Groven, Nina, Fors, Egil A, Reitan, Solveig Klæbo · Brain, behavior, and immunity · 2019 · DOI
This study measured inflammation markers in the blood of people with ME/CFS and fibromyalgia, compared to healthy people. Both patient groups had higher levels of a marker called hsCRP (a sign of inflammation) than healthy controls. The two conditions showed similar inflammation levels, suggesting they may share some biological similarities.
This study provides objective biological evidence that ME/CFS involves measurable immune activation, supporting the view that it is not purely psychological. Finding that both ME/CFS and fibromyalgia share elevated inflammation suggests these conditions may have overlapping pathophysiological mechanisms, which could guide future research into shared treatment approaches.

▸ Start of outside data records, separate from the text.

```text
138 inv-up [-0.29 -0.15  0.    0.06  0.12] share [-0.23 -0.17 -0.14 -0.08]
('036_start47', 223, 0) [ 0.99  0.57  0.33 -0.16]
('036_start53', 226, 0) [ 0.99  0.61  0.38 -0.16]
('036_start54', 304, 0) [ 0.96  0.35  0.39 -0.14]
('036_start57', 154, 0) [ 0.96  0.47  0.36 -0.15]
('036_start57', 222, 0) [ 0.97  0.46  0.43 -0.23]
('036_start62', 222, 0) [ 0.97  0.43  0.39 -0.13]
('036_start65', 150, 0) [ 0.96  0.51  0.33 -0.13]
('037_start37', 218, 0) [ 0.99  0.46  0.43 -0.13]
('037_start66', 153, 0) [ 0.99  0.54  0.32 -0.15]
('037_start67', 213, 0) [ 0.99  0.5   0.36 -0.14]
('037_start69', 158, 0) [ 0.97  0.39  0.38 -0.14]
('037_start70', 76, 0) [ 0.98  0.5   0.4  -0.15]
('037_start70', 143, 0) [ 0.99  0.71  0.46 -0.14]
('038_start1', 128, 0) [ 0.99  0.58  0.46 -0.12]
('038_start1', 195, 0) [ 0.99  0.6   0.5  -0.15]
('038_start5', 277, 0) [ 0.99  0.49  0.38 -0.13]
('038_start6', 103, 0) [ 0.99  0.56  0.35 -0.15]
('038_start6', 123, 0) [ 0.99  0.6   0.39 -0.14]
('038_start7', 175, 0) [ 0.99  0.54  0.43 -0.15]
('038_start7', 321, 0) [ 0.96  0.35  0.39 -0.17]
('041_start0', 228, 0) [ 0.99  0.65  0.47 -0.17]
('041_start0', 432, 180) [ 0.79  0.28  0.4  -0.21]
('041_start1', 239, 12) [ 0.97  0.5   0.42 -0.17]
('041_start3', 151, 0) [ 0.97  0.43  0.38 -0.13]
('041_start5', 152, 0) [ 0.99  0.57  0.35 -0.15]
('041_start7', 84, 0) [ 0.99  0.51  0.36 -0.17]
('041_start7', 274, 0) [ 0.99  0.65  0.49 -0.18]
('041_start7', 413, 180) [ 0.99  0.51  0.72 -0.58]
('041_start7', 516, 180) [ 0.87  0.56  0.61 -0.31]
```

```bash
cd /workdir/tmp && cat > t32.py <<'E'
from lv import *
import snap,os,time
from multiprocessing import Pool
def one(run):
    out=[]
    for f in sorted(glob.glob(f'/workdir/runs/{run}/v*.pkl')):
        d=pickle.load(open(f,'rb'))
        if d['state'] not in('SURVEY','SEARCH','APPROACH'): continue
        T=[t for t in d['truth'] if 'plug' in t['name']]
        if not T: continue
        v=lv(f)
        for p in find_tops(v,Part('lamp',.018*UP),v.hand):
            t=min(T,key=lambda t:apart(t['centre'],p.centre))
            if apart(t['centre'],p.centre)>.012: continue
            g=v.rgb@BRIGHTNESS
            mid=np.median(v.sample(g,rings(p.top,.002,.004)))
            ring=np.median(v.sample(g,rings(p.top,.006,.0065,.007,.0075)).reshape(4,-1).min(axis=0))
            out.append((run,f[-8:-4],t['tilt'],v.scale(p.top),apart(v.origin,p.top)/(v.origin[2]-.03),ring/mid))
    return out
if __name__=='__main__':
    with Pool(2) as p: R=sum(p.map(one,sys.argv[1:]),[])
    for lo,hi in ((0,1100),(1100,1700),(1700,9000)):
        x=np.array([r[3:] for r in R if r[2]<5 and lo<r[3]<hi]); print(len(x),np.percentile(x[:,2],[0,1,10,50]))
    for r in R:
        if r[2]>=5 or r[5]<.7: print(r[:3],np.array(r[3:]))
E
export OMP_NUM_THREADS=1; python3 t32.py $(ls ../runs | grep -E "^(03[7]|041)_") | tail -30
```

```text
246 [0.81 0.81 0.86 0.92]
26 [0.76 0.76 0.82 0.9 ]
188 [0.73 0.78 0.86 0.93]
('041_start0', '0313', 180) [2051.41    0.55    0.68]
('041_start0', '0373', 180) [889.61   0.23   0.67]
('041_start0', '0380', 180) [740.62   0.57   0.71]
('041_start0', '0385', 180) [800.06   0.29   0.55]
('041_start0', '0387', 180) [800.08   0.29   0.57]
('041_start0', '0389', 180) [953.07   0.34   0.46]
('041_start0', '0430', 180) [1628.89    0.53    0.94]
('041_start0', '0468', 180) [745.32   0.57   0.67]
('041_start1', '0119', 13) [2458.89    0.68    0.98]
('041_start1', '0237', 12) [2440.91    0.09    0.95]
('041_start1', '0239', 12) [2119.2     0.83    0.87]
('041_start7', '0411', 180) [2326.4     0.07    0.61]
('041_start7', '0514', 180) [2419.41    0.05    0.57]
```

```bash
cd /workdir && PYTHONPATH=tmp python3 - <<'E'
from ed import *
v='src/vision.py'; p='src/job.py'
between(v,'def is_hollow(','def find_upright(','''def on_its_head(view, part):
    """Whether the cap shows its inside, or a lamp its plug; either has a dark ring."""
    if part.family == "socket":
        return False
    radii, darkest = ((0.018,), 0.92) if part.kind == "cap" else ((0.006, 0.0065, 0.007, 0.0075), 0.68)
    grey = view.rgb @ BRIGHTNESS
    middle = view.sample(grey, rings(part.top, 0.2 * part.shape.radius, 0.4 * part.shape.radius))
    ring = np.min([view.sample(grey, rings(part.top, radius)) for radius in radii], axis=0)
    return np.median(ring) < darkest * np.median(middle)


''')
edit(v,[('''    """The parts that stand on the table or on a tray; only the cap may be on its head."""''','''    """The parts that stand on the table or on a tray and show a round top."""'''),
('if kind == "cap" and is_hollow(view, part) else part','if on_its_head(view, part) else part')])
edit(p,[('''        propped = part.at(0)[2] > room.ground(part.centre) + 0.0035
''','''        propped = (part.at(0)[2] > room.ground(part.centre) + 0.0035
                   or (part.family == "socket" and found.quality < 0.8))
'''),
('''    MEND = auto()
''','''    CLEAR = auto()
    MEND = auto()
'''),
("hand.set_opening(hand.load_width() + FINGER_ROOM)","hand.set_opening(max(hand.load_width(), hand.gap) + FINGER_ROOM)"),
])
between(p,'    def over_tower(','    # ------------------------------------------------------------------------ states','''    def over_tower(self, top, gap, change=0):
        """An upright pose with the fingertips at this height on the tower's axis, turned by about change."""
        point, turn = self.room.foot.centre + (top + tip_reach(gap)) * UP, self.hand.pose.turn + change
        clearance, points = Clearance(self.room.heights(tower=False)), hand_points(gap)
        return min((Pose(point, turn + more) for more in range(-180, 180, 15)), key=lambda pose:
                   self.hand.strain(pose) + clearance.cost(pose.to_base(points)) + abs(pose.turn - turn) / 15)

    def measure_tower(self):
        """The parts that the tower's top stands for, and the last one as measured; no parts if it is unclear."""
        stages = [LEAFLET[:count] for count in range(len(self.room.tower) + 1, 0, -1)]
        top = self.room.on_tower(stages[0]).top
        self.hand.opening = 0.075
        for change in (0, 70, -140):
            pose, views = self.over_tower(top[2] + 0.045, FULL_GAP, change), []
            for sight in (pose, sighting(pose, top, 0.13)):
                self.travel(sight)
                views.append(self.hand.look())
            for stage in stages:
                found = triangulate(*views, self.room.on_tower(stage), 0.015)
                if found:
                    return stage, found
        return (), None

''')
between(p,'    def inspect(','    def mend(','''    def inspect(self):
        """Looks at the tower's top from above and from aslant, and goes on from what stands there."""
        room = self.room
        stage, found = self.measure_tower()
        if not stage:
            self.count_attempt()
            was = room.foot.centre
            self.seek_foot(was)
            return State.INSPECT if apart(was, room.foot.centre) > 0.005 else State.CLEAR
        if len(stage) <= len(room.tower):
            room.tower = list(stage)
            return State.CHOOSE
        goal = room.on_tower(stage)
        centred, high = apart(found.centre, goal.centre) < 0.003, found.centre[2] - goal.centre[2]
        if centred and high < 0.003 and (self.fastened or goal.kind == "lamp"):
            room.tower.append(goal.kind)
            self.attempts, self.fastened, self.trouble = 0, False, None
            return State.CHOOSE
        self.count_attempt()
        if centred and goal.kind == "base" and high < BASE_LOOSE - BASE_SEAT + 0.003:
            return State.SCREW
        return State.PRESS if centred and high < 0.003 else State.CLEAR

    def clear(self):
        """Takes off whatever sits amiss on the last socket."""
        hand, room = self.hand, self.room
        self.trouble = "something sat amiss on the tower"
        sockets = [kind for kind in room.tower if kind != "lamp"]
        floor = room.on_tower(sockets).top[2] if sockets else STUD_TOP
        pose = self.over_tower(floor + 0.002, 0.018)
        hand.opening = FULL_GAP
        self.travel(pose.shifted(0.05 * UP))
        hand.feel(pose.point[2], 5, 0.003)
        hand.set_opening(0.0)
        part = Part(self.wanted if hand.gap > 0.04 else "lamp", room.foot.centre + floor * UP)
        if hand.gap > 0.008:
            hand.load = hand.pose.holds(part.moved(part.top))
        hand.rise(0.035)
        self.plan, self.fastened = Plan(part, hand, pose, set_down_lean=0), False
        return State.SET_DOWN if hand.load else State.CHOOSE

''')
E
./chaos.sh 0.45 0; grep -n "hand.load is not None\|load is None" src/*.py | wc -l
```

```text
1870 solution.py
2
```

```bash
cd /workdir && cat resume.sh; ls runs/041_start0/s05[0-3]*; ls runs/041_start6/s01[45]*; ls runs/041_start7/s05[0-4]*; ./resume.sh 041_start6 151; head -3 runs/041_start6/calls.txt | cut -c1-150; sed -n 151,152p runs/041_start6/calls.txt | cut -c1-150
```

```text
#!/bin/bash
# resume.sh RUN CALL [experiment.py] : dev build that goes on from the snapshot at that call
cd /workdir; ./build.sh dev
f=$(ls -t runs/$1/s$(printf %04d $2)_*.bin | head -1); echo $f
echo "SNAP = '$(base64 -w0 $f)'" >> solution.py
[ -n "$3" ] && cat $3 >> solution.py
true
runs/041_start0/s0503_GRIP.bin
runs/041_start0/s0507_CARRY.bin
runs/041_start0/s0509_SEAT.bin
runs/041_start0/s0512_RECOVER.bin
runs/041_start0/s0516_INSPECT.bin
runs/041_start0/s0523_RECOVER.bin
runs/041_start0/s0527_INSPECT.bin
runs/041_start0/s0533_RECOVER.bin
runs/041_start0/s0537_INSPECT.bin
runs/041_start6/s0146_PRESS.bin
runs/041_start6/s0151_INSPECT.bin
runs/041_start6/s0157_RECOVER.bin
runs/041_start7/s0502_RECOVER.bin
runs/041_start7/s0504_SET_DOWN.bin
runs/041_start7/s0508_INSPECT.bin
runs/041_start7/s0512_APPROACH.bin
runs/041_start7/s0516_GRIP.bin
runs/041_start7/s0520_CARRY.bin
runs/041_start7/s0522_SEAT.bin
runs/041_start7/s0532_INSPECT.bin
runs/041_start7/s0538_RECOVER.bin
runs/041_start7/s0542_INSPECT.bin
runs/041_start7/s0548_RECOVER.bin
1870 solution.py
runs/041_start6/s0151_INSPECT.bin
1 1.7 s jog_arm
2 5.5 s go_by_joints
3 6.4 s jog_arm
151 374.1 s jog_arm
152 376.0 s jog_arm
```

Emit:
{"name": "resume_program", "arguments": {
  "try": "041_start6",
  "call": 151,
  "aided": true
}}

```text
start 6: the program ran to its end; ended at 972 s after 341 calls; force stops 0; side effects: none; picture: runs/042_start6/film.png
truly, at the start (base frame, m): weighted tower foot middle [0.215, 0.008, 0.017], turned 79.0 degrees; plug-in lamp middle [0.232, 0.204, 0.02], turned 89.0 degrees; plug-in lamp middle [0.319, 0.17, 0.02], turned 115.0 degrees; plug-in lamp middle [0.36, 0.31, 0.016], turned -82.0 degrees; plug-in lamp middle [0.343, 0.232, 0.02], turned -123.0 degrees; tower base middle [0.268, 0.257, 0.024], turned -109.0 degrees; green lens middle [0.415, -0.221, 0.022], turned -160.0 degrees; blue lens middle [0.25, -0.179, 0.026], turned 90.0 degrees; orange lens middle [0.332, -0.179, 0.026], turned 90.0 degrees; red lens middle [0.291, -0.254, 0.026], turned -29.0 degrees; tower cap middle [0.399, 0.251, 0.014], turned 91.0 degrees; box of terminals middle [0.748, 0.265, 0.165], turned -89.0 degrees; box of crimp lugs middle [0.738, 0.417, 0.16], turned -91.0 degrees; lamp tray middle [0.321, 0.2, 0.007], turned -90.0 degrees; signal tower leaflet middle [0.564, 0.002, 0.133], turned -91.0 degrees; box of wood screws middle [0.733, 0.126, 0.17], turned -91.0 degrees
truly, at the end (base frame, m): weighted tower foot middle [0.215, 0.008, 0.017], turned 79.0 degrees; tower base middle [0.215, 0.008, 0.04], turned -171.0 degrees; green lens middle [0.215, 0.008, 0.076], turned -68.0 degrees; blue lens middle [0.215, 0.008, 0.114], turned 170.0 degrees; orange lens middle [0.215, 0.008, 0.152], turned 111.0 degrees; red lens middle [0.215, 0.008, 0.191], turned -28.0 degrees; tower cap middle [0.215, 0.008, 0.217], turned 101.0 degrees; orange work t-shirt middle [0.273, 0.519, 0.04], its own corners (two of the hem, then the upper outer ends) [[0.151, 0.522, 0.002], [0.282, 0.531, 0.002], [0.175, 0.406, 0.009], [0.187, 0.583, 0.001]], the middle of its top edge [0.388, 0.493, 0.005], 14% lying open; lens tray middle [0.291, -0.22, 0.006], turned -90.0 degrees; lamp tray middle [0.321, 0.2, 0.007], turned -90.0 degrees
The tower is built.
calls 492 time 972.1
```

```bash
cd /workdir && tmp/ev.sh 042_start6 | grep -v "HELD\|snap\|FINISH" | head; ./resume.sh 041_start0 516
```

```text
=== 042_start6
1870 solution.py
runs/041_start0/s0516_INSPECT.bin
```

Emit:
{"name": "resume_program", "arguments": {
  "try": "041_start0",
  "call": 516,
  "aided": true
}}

This study does not prove that elevated hsCRP causes ME/CFS or fibromyalgia—it only shows an association. It also does not establish whether hsCRP elevation is primary to disease pathology or secondary to other factors, and cannot distinguish between the two conditions based on inflammation levels alone. The cross-sectional design prevents determination of causality or whether hsCRP changes over disease course.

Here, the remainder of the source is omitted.